レーシィが持ってきた聖剣〈イラストリアス〉の力でどうにか追っ手を破るが、聖剣には封印が施されており、完全に力を発揮するには大陸各地に存在する封印を解除しなければならなかった。かくて一行は蘇生したロイが率いる戦場に出るグループと、ヘザーが中心となって封印を解除するグループに分かれ、蛮族たちとの戦いに身を投じていく。

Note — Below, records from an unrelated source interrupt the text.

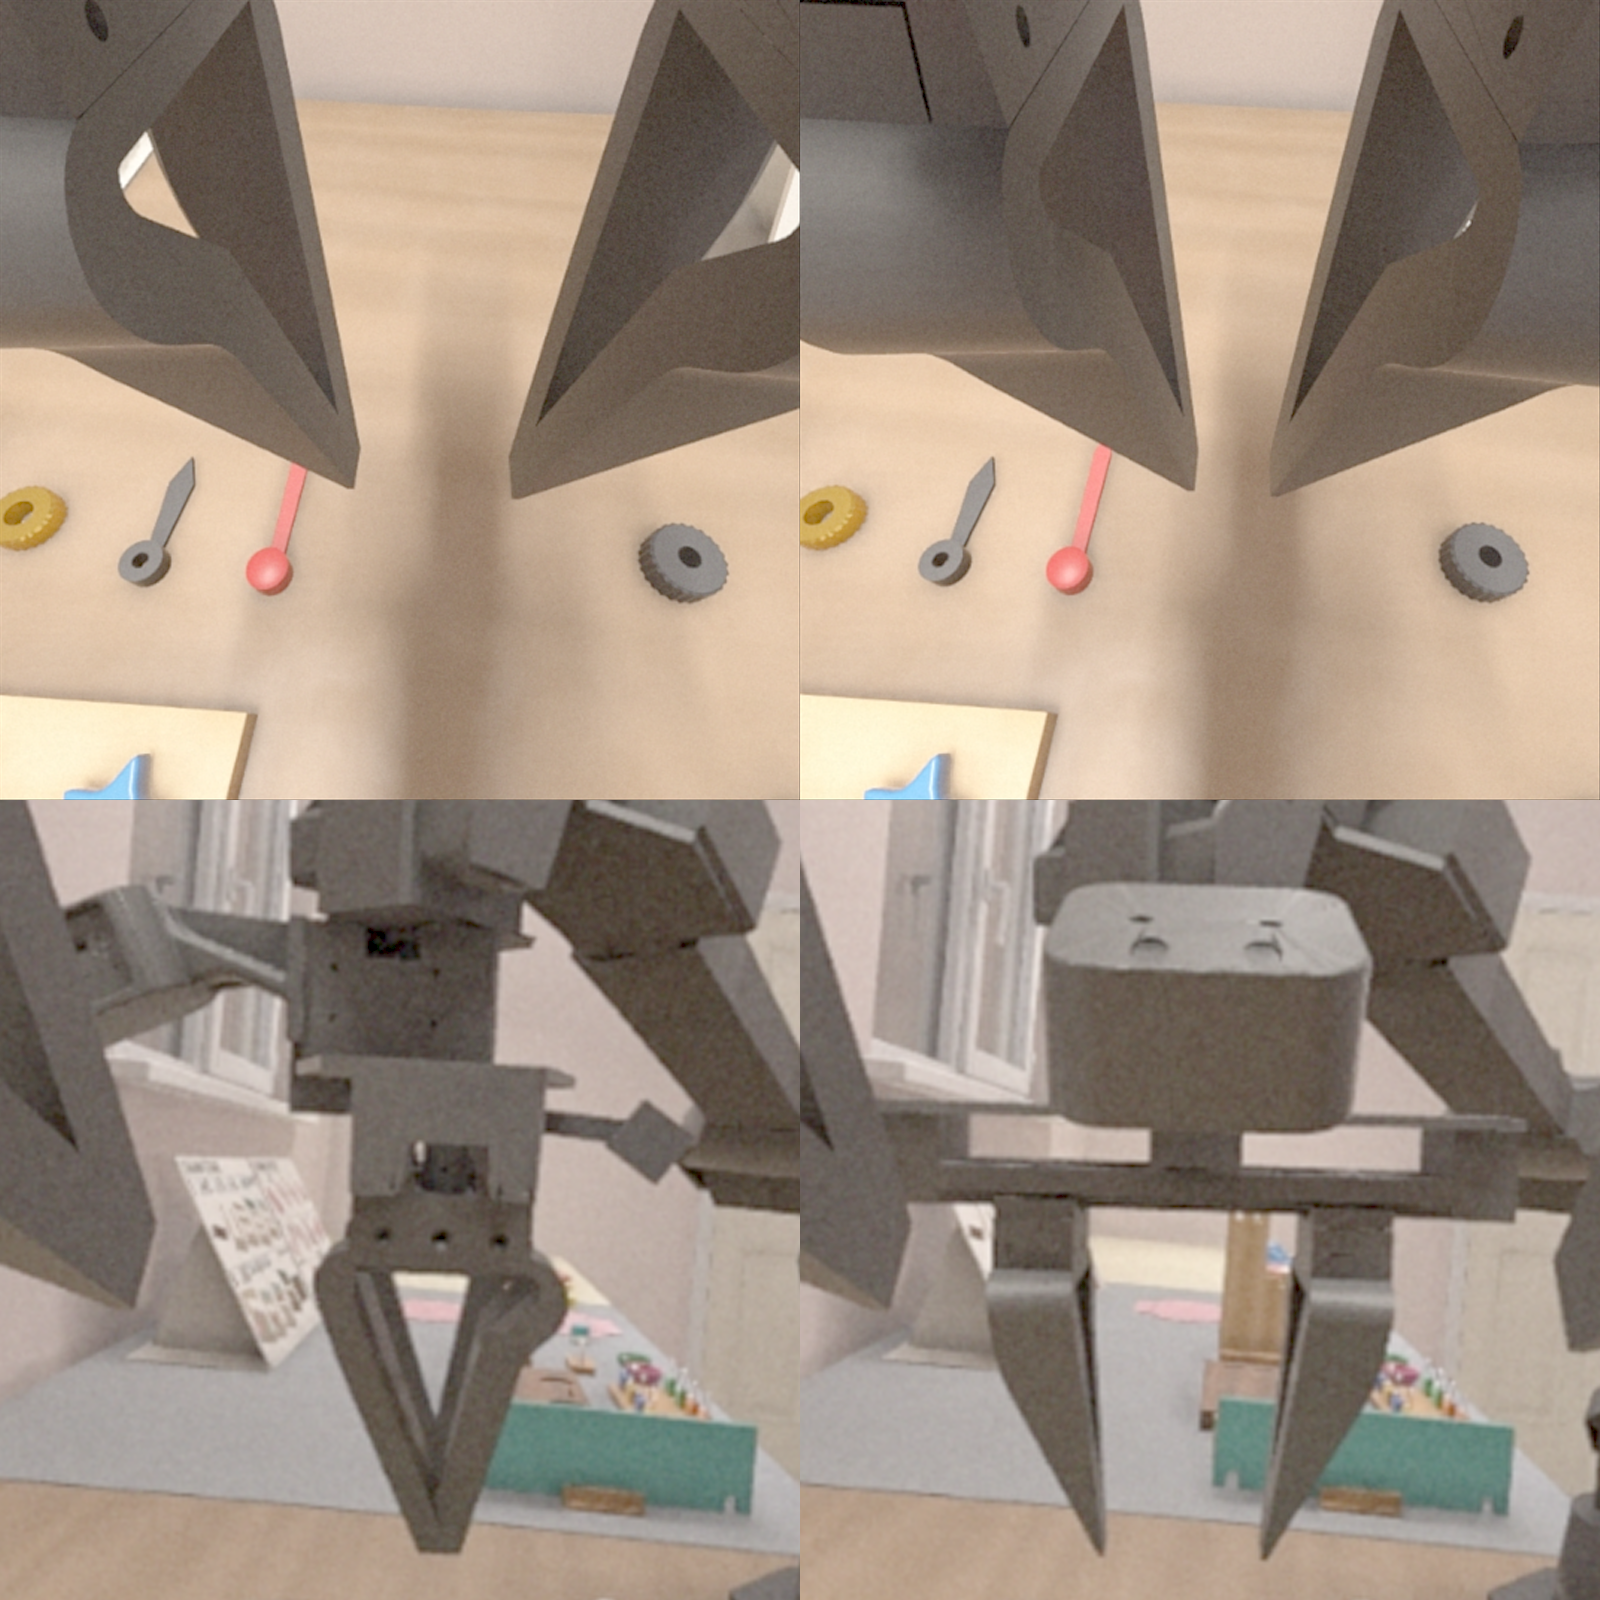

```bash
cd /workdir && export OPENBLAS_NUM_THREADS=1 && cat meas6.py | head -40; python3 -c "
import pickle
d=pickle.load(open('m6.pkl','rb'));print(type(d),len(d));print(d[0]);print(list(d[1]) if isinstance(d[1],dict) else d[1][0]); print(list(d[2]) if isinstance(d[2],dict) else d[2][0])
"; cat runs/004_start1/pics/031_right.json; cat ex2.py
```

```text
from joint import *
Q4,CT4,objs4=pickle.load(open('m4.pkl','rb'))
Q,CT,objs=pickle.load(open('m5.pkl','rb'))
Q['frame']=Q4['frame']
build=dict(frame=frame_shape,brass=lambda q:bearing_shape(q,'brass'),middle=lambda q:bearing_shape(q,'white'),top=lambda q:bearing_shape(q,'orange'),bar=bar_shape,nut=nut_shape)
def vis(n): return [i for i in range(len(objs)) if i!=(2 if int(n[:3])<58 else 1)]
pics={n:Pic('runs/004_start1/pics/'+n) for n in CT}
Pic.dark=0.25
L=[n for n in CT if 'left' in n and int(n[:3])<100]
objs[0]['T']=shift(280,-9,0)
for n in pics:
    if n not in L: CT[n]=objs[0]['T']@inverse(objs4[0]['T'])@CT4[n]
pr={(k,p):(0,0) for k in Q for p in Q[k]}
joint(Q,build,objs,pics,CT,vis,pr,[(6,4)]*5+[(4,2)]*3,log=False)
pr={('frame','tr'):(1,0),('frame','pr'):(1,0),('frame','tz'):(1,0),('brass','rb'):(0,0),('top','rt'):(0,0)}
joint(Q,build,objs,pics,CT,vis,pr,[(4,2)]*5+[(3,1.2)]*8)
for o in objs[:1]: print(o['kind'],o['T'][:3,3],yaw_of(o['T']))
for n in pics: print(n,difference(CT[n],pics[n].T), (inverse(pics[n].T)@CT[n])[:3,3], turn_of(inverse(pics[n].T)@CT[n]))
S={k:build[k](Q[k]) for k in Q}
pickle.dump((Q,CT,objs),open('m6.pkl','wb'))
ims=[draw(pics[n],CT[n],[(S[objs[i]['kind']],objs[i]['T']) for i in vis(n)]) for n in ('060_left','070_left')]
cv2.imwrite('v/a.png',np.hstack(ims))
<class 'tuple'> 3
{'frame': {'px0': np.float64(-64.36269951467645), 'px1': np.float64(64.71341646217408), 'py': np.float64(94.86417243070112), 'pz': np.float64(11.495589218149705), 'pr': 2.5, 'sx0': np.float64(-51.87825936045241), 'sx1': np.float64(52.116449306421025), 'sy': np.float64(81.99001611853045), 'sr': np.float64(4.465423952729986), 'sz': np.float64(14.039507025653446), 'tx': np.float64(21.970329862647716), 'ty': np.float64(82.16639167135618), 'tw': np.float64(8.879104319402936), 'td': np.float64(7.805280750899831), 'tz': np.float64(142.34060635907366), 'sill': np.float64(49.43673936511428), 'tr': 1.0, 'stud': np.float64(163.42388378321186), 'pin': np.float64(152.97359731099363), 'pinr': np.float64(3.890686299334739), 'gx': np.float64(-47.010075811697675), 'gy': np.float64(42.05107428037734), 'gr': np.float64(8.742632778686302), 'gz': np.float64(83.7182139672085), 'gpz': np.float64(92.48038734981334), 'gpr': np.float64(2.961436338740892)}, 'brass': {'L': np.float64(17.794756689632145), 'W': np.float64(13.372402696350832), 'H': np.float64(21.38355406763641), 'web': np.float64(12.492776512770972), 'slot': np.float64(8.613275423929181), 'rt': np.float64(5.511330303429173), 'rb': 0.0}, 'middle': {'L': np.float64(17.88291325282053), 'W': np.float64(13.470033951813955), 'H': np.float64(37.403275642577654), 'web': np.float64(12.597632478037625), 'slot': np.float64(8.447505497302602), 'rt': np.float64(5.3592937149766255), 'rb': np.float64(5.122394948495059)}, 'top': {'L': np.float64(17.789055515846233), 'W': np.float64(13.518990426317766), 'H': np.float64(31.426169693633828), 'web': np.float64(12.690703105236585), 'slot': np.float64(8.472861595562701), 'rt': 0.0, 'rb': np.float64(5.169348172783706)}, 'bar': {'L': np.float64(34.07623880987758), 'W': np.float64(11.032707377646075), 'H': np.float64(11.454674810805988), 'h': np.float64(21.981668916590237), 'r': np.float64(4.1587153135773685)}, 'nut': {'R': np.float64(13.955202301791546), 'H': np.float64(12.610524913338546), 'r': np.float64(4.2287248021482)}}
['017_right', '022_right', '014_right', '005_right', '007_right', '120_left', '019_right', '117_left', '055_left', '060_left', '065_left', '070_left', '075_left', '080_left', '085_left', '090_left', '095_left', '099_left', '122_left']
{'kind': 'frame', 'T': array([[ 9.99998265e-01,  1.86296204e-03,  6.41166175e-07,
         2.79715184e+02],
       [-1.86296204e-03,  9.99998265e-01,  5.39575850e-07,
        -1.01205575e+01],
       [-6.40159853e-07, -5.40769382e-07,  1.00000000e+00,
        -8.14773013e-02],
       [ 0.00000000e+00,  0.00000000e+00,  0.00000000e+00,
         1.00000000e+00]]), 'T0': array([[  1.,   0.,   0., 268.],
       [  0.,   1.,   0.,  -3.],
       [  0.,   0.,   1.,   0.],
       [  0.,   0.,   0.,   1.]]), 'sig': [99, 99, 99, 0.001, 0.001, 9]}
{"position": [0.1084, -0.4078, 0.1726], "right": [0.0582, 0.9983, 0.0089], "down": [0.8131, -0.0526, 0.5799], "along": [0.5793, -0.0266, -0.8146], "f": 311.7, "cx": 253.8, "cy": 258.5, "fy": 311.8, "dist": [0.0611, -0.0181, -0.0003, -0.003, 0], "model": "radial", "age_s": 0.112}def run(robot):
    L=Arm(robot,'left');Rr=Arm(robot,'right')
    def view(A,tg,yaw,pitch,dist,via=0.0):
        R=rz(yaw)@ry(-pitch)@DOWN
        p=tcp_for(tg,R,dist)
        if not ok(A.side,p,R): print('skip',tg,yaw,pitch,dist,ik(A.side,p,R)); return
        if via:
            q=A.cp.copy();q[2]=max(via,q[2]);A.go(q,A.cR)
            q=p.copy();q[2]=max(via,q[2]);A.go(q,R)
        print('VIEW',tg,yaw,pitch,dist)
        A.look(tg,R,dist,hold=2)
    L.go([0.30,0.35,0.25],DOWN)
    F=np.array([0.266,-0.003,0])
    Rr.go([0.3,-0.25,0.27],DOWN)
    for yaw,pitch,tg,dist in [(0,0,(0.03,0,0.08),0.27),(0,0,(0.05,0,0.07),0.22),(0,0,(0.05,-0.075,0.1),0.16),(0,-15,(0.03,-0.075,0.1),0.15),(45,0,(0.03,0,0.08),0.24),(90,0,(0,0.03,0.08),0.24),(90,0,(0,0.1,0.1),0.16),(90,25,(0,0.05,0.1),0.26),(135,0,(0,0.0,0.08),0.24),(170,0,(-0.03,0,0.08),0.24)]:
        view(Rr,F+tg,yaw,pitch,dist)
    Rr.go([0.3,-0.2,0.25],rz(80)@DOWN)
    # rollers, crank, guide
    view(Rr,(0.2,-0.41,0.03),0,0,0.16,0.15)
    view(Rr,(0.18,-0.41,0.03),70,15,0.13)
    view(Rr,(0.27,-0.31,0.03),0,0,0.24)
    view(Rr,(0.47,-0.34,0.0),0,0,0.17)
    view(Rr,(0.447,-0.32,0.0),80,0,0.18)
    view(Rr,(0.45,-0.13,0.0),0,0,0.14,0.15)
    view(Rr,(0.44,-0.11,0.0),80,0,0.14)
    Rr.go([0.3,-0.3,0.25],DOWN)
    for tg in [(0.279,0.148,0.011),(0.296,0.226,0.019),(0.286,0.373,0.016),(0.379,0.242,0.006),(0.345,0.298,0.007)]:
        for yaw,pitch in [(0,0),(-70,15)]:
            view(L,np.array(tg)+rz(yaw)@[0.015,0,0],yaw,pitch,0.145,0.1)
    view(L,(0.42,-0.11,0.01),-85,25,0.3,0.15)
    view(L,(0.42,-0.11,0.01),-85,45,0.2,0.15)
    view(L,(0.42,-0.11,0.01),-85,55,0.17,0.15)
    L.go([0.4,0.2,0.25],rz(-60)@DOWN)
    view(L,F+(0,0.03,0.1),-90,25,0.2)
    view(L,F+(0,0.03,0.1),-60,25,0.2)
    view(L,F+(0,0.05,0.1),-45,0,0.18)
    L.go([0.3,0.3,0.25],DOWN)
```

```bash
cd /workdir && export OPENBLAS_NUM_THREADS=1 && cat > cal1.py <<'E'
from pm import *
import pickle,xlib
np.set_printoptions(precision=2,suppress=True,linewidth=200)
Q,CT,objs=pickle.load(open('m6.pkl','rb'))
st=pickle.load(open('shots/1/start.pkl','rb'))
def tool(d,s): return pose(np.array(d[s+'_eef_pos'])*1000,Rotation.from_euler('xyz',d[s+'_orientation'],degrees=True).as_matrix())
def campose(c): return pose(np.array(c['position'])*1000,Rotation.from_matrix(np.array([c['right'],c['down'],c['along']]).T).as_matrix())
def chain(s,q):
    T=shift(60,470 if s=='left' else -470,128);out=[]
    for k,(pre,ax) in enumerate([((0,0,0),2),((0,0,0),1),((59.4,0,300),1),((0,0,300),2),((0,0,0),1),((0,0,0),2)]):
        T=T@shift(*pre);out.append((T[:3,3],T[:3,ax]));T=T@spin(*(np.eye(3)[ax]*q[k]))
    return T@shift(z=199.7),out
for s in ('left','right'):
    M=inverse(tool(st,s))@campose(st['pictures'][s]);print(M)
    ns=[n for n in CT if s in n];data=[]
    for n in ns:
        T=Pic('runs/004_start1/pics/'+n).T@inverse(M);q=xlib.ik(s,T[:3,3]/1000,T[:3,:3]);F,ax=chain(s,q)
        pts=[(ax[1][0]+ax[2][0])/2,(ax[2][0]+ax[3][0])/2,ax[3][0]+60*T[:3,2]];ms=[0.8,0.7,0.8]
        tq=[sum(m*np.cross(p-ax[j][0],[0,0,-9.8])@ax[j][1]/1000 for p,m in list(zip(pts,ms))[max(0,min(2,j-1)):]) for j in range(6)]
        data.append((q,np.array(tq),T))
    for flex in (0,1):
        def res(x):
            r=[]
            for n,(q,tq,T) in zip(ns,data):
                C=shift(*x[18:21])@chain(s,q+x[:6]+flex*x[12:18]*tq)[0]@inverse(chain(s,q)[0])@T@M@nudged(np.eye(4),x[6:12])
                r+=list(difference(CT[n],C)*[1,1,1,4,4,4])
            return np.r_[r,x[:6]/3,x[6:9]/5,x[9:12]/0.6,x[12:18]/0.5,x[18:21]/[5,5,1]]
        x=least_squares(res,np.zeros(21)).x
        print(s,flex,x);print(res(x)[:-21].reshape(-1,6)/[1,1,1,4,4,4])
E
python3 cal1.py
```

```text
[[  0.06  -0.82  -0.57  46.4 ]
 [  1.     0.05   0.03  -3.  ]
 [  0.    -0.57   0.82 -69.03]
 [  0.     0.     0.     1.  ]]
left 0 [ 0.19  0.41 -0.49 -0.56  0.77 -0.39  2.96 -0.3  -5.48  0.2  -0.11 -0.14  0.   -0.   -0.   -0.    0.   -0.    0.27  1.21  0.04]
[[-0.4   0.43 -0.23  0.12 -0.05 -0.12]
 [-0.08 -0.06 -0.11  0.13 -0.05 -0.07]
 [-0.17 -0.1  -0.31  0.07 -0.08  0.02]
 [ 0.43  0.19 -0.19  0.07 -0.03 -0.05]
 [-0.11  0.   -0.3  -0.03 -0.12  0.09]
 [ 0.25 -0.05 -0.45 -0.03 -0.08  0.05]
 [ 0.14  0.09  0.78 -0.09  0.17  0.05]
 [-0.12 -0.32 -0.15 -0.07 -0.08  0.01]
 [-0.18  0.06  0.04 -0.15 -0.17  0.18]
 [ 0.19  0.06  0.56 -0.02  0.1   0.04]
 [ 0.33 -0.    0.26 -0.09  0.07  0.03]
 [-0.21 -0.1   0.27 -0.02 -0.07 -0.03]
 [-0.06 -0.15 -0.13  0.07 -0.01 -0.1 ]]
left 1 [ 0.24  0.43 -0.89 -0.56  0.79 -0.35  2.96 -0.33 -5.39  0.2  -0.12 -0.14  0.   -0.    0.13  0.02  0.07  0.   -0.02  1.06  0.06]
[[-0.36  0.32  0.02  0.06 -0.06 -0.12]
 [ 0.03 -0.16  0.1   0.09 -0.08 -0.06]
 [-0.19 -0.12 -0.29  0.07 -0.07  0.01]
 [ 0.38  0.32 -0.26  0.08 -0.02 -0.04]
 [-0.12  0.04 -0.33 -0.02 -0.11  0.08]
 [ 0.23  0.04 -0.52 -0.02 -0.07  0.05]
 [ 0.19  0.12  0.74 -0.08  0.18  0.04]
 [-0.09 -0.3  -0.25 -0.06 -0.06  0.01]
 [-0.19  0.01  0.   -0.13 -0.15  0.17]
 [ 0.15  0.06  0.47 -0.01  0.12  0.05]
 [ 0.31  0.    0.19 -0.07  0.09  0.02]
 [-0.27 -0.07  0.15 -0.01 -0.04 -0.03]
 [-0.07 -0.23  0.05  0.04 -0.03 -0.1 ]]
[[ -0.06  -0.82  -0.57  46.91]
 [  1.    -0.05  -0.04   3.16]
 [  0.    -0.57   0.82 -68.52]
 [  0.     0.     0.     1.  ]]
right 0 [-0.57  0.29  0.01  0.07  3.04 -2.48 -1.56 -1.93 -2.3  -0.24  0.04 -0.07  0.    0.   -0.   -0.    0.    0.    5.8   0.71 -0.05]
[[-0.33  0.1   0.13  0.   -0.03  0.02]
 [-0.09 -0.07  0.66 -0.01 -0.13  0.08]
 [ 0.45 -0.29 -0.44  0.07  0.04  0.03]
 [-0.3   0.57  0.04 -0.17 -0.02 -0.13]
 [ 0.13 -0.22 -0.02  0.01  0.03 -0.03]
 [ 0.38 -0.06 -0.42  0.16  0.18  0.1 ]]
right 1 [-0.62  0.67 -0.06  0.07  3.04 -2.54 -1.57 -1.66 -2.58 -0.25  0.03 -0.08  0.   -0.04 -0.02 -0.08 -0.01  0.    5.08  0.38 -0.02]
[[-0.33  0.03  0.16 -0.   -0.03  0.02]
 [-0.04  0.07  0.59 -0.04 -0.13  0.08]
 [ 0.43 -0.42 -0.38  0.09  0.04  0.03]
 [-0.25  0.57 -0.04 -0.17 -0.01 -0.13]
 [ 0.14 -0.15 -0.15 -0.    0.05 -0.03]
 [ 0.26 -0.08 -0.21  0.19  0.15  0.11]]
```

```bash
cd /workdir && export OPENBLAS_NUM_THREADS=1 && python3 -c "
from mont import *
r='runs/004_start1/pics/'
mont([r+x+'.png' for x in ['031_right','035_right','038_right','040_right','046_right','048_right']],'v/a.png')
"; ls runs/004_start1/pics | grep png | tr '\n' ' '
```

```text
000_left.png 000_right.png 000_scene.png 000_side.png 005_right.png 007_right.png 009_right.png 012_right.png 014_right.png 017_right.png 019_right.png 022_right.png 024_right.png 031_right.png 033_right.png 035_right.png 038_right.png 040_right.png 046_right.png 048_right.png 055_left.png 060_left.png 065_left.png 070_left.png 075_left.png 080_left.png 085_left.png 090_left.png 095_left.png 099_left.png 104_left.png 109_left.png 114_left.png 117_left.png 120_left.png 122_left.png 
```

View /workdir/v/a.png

ロイはセフィリア神聖王国軍の第3軍に遊撃隊の隊長として組み入れられ、本隊に先駆けて出陣する。蛮族側の擁する大量破壊兵器を次々と無力化した遊撃隊はレーシィの手引きで敵の本拠地イレスデアルに進入するが、2万人を数える人族が蛮族の庇護下で平穏に暮らしている光景を目の当たりにし、単なる力押しで人族を解放すればよいというものではないと知る。一方、ヘザーたちは大陸中に散った〈イラストリアス〉の封印を解放していく中で、かつて亡者の世界を作ろうとして聖戦士に倒された不死王フレーデルが戦いの黒幕であると突き止める。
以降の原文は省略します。